Libertarians are individualists in other respects, however. They are methodological individualists, which means that when they think about social and economic processes, they begin with the fact that only individuals act. That’s shorthand for: only individuals have preferences, values, intentions, purposes, aspirations, expectations, and a raft of other related things. In truth these words don’t actually refer to things we have, but rather to things we do. Strictly speaking, we don’t have preferences; we prefer. We don’t have values; we value. We don’t have purposes; we act purposively. And so on. I’m reminded here of Thomas Szasz’s statement that mind isn’t essentially a noun but a verb. (It follows that one cannot lose it.) A favorite book of mine on this and related matters is Gilbert Ryle’s The Concept of Mind.
From here, it’s a short step to the principle that the unit of morality is the individual person. Morality concerns what individuals should and should not do, and what sort of life is proper for human beings. Interpersonal morality addresses, among other things, when the use of force is permissible (if ever), and this leads into the ideas of rights, entitlements, and enforceable obligations, also attributes of individuals.

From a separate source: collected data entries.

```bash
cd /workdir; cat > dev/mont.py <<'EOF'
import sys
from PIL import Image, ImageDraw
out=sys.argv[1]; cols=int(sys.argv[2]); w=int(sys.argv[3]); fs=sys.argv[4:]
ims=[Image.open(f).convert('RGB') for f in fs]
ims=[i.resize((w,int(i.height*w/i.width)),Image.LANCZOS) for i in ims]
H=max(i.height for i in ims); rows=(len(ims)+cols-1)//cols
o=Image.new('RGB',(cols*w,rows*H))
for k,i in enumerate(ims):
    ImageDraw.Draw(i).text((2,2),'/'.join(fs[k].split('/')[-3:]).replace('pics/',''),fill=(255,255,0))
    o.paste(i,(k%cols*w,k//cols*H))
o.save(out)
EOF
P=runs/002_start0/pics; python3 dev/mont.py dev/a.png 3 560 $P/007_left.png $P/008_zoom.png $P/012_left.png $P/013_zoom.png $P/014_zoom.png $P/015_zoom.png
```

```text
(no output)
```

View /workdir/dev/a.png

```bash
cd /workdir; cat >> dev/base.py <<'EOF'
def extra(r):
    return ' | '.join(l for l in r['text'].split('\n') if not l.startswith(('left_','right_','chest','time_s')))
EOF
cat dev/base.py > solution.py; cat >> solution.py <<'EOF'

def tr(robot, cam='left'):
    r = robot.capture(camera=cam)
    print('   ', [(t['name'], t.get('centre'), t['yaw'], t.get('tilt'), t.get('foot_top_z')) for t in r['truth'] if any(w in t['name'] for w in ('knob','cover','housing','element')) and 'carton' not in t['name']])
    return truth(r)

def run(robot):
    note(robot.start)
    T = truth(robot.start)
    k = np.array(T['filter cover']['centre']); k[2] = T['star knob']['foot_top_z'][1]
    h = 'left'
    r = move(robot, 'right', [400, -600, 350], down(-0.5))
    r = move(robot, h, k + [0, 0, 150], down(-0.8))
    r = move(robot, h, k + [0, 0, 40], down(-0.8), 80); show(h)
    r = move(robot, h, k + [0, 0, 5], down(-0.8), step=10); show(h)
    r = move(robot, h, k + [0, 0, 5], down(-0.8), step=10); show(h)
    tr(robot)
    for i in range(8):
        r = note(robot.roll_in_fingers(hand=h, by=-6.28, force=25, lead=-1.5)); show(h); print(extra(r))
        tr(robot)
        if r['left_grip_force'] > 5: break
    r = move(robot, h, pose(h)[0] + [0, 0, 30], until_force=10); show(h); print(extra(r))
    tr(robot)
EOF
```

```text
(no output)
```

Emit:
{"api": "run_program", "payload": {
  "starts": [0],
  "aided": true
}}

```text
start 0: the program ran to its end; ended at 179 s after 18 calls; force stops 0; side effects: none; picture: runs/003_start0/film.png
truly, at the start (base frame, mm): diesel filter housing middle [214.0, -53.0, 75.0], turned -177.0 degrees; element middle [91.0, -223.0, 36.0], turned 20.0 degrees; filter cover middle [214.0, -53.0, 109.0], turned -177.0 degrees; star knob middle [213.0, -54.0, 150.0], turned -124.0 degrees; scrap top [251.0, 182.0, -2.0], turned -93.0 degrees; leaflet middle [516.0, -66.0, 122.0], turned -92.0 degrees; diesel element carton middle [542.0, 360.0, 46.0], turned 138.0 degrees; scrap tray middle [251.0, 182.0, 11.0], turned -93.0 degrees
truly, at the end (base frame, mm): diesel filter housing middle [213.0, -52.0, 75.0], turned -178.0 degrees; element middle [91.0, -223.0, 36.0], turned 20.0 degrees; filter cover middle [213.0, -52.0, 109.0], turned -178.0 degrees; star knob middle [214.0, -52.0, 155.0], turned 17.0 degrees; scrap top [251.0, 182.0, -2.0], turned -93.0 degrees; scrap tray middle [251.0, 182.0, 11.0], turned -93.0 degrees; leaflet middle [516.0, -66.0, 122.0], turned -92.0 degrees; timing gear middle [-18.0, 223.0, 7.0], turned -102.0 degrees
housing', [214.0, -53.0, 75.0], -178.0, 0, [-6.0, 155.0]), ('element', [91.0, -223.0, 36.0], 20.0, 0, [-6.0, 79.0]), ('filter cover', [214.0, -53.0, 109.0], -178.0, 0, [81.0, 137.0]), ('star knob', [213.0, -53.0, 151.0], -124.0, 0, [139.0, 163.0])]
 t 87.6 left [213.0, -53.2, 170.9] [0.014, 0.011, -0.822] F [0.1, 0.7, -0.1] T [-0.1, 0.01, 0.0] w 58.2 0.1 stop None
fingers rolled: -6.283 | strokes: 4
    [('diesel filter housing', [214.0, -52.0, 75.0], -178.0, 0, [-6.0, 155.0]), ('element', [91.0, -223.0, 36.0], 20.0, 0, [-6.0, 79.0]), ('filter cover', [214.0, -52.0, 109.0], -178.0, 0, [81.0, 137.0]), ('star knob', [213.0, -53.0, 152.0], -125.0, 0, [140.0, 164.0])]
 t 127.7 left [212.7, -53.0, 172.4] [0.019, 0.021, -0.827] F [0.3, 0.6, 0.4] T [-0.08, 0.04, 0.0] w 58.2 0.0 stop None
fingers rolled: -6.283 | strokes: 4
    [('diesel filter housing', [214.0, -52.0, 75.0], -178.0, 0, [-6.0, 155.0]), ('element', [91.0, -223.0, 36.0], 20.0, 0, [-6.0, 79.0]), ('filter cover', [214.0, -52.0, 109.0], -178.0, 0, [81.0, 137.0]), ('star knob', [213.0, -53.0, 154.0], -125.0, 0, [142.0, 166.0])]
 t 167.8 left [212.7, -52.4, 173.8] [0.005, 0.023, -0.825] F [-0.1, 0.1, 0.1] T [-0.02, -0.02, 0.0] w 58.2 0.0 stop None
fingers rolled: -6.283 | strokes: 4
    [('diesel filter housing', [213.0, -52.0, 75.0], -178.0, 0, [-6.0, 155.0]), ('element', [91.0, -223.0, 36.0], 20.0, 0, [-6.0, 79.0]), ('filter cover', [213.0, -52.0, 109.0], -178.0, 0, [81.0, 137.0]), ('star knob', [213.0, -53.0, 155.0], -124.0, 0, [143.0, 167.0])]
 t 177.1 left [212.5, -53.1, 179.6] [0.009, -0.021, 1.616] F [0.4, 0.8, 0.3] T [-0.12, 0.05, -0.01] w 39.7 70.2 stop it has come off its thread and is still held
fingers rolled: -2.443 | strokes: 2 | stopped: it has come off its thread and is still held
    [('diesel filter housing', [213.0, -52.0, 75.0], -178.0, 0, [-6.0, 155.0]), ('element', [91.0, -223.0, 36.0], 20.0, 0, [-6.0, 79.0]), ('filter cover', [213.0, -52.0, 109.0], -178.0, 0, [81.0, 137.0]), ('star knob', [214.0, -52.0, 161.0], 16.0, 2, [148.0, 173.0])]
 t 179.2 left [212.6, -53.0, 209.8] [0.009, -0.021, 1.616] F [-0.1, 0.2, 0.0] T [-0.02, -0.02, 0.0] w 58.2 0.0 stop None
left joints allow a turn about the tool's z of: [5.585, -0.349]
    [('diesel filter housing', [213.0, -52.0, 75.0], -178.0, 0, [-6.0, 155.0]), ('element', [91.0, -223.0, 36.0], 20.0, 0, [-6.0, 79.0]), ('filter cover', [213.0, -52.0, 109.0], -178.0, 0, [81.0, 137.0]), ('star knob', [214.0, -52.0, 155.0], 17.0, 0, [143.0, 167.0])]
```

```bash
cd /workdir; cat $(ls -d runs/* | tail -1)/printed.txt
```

None of this disparages the importance of groups, ranging in size from two persons to great societies. But it does implicitly remind us that the dynamics of groups cannot be understood without first understanding their components. It is certainly reasonable to talk about a college class doing things. But misunderstanding will plague anyone who fails to realize that class here simply indicates a group of individuals in a certain relationship with one another, with a professor, with a particular institution, and with society at large. When we say, “The class left the room,” we don’t mean that some blob flowed through the door, but rather that the individuals who count as members of the class left the room.
That’s an easy case which no one is apt to misunderstand. But other statements shroud, perhaps intentionally, basic methodological and moral individualism. When the news media attribute preferences and actions to “the United States” or “the U.S. government,” clarity would be served by keeping in mind that specific individuals with interests, preferences, and the rest—individuals whose legitimate claim to act on our behalf may be dubious—perform the actions. Collective nouns are unproblematic as long as we remember what we are talking about.
Nothing about libertarianism commits its adherents to what critics call “atomistic individualism.” That would be a curious descriptor for people who love the ideas of trade and the division of labor, even among perfect strangers at great distances. That’s why I long ago proposed an alternative: molecular individualism. Libertarians agree with the ancient Greek philosophers who emphasized the fundamental social nature of human beings. Baked into this concept is the idea that persons inescapably are reason- and language-using beings. An atomistic individual would be less than fully human because fundamental potentialities would be left unactualized, owing to the absence of contact with other reason- and language-using beings. Our ability to think beyond the most primitive level depends on language, which is by nature social.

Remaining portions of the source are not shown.